Not only did wound healing occur more rapidly and completely, but actual regeneration occurred, with hair follicles and the skin's supportive collagen network restored in wounded skin--clinically important improvements that are unprecedented in wound care. This treatment has a wide range of applications, from playground cuts to war injuries to chronic wounds.

Chronic wounds alone harm 6.5 million Americans and cost the healthcare system $25 billion every year. Few breakthroughs have been made in the treatment of wounds of any kind over the last many decades.

An enzyme called fidgetin-like 2 (FL2) was found in 2015 that slows down skin cells as they migrate towards wounds to heal them. Reduced FL2 levels, they reasoned, would help repairing cells get to their destination faster. Small interfering RNA molecules (siRNAs) were later created to precisely inhibit the FL2 gene. When siRNAs were wrapped in nanoparticles and sprayed on skin wounds in mice, the treated wounds healed faster than untreated wounds.

Combining siRNAs with PluroGel, a protective gel that keeps wounds moist and has antibacterial qualities when applied to bandages and other wound dressings, improves the siRNAs' wound-healing capability.

siRNAs were encapsulated in collagen microparticles, a naturally occurring protein that rapidly releases its siRNA "cargo" when it comes into contact with the skin. Mice were given the FL2-siRNA/PluroGel combination via skin excisions or burns.

For comparison, animals treated with PluroGel alone and mice treated with PluroGel with siRNA that did not target the FL2 gene were utilised in both types of skin injuries. Wounds were treated the day of the skin amputation or burn, as well as two, four, and six days later. Wounds were examined for 14 days after the injuries by investigators who were "blinded" to the mice's treatment.

The open wound regions of mice in the two control groups were nearly twice as large as the wound areas of mice treated with the FL2-siRNA/PluroGel combination on the fourth day after mice were treated for excision wounds.

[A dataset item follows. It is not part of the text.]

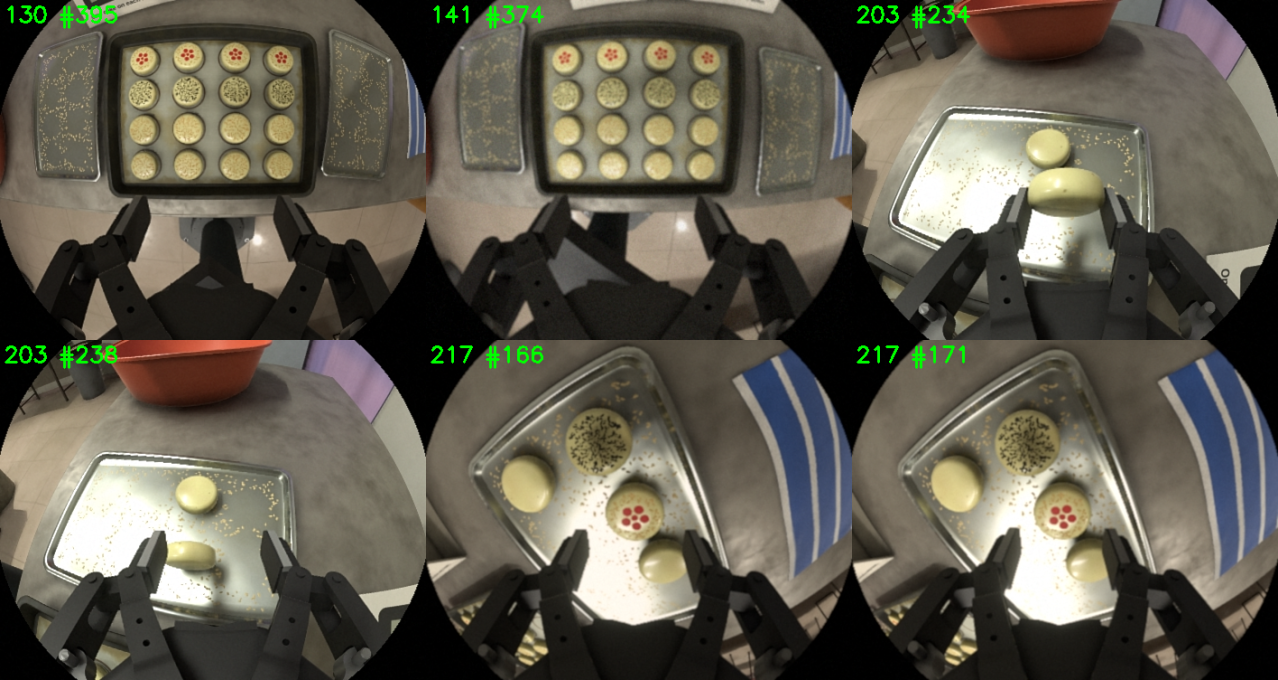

Hair follicles were also present in the wound zone of several mice treated with the combination therapy, but no such structures were found in the control mice. The wounds of mice in both control groups were more than one-third larger than those of mice treated with the FL2-siRNA/PluroGel combination 14 days after injury than those of mice treated with the FL2-siRNA/PluroGel combination. By day 14, all FL2-siRNA/PluroGel-treated mice's burn wounds had healed entirely; by comparison, 25% and 30% of treated lesions in the PluroGel and PluroGel/nontarget siRNA control groups, respectively, remained unhealed at that time.

These findings indicate that FL2-siRNA in combination with PluroGel is a highly promising wound therapy.

FL2-siRNA works by reducing FL2 levels in skin cells, allowing cells to reach wound sites more faster than they would otherwise, which is critical for minimising scarring and eliminating chronic wounds. PluroGel also provides crucial wound-healing advantages by moisturising wounds and suppressing bacteria.